The great Victor Davis Hanson knows a cultural revolution when he sees one and he has no problem likening what’s going on in the streets of America today to something that seeks to “redefine [our] entire societ[y].”
Cultural revolutionaries attack the very referents of our daily lives. The Jacobins’ so-called Reign of Terror during the French Revolution slaughtered Christian clergy, renamed months and created a new supreme being, Reason.
Mao cracked down on supposed Western decadence like the wearing of eyeglasses and made peasants forge pot iron and intellectuals wear dunce caps.
Muammar Kaddafi’s Green Book cult wiped out violins and forced Libyans to raise chickens in their apartments.
The current Black Lives Matter Revolution has “canceled” certain movies, television shows and cartoons, toppled statues, tried to create new autonomous urban zones, and renamed streets and plazas. Some fanatics shave their heads.

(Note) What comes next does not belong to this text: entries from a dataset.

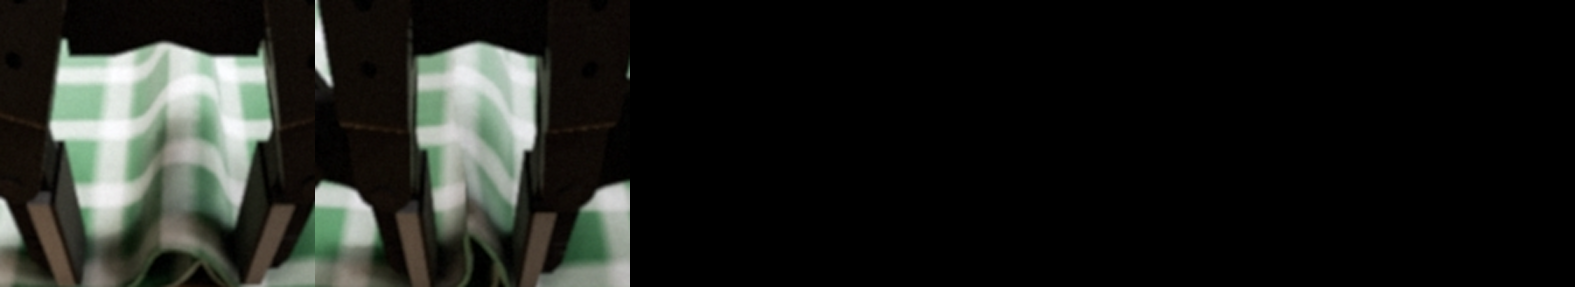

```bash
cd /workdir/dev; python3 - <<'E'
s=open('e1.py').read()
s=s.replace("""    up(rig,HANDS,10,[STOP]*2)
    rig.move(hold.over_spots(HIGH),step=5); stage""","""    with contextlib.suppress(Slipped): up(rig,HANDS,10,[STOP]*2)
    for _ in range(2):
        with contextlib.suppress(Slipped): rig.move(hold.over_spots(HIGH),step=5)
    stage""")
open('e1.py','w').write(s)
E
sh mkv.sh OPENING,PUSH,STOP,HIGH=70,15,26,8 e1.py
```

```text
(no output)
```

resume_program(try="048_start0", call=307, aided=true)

Others have shamed authorities into washing the feet of their fellow revolutionaries.
And Americans at home watching the madness unfold are left baffled by the progression of the thing ostensibly being protested, bewilderment usually manifested in the realization that people against, say, the confederacy, wouldn’t be gleefully toppling a statue of U.S. Grant, great leader of the Union Army during the Civil War, the man Confederate General Robert E. Lee surrendered to that Spring day in the Appomattox court house.
But they are doing that, and seemingly without recognition of their mistake. So while the “protests” look something more akin to Mao’s cultural revolution, there may be a less ideological and more practical reason for that. Because the Chinese are among several countries that have been sending a lot of money to American universities.
A lot.
To the tune of previously undisclosed $6.5 billion in foreign funds “primarily” from Chinese and Middle Eastern sources, and another $1 billion overall in anonymous foreign funding to American higher education institutions.

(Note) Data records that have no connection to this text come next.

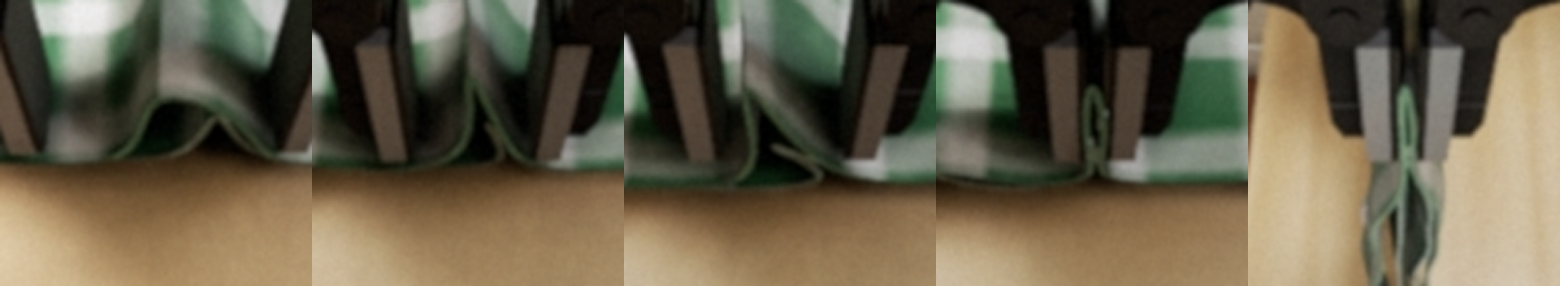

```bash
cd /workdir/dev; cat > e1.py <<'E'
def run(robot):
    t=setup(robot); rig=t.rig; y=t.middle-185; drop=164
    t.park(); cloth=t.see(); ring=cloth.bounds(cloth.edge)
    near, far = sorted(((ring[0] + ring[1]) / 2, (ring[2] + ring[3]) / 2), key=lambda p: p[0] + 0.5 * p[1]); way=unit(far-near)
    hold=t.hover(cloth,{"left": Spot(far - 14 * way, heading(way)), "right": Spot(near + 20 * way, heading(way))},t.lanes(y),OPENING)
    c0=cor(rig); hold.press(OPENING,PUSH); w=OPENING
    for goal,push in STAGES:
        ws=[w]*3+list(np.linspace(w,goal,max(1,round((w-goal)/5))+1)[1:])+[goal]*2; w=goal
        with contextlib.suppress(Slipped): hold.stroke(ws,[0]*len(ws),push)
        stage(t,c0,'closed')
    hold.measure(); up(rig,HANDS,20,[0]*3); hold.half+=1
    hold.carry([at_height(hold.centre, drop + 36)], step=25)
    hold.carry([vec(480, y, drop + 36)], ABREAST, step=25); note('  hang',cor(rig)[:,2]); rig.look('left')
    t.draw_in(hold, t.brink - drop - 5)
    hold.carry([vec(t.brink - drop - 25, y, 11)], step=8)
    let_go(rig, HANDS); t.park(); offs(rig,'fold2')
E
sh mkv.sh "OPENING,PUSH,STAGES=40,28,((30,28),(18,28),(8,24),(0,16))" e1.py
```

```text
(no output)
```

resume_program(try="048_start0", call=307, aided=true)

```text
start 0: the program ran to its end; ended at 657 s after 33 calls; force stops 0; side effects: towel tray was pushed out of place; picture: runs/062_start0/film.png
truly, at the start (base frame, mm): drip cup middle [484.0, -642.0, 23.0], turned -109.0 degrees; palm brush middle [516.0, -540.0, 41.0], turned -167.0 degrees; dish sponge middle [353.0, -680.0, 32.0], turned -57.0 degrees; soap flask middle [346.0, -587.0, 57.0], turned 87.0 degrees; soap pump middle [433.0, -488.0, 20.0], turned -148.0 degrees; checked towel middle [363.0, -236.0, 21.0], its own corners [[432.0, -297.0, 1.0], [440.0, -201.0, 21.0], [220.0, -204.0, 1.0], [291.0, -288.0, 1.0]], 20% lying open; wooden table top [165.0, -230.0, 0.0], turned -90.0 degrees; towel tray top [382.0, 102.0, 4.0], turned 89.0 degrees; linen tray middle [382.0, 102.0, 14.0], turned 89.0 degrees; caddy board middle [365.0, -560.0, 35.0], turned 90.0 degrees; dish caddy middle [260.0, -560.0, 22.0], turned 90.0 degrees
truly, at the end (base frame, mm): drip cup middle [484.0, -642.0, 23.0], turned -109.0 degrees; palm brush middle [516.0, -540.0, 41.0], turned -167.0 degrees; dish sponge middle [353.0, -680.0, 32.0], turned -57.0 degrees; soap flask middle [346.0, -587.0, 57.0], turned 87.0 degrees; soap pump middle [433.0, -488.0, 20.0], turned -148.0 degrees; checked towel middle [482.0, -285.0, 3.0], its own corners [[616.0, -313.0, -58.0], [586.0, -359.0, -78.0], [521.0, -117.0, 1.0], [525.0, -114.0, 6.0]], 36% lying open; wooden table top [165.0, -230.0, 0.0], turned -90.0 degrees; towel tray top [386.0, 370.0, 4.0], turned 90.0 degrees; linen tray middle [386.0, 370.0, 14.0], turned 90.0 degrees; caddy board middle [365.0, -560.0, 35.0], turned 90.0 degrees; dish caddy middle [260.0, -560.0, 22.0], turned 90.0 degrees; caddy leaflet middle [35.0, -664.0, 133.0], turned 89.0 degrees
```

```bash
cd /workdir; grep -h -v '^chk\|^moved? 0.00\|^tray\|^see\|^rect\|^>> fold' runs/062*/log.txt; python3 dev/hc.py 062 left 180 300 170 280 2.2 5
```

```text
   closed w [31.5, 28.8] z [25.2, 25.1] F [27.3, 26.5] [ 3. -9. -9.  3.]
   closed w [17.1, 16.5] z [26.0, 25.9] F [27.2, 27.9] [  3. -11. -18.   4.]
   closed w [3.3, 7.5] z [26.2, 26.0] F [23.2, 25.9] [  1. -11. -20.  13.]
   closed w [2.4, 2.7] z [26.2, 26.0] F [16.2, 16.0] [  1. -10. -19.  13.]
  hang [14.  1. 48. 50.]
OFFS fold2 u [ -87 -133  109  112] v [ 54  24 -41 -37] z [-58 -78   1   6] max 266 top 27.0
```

An Education Department investigation unearthed $1 billion in anonymous foreign funding on campuses nationwide and discovered a school with direct contracts with the Chinese Communist Party, leading to reforms instituted Monday.
The broad, yearlong inquiry into foreign funding on campus was launched in 2019, and since July of last year, U.S. colleges and universities have reported $6.5 billion in previously undisclosed foreign gifts and contracts, according to a press release which added that institutions have “anonymized” the identities of the donors of at least $1.14 billion in foreign funds flowing in from China, Russia, Qatar, and Saudi Arabia.
Under polarizing Education Secretary Betsy DeVos, the agency is completing the yearlong investigation and creating a portal to make it easier for higher education institutes to report (required by law) their foreign financial entanglements.
Last year, the DOE announced investigations into foreign funding at Georgetown University, Texas A&M University, Cornell University, Rutgers, MIT , University of Maryland, Harvard, Yale, the University of Texas, and Case Western Reserve University.
According to the Washington Examiner, China is one of the main culprits.
The Senate Permanent Subcommittee on Investigations, led by Sen. Rob Portman, released a 109-page bipartisan report in November concluding foreign countries “seek to exploit America’s openness to advance their own national interests” and “the most aggressive of them has been China.” It found China used its Thousand Talents Program, which seeks to recruit academics to gain access to proprietary information, for the past two decades to exploit access to U.S. research labs and academic institutions. “China unfairly uses the American research and expertise it obtains for its own economic and military gain,” they said, criticizing the federal government’s failure to combat the problem.
The subcommittee released an initial report in February 2019 warning about foreign funding and Chinese influence both in K-12 classrooms and university campuses nationwide, noting that “foreign government spending on U.S. schools is effectively a black hole.”
So when the protests and statue toppling starts to look confusing, and you start to get the distinct impression it’s a protest against the West in general and the U.S. in particular, listen to that instinct.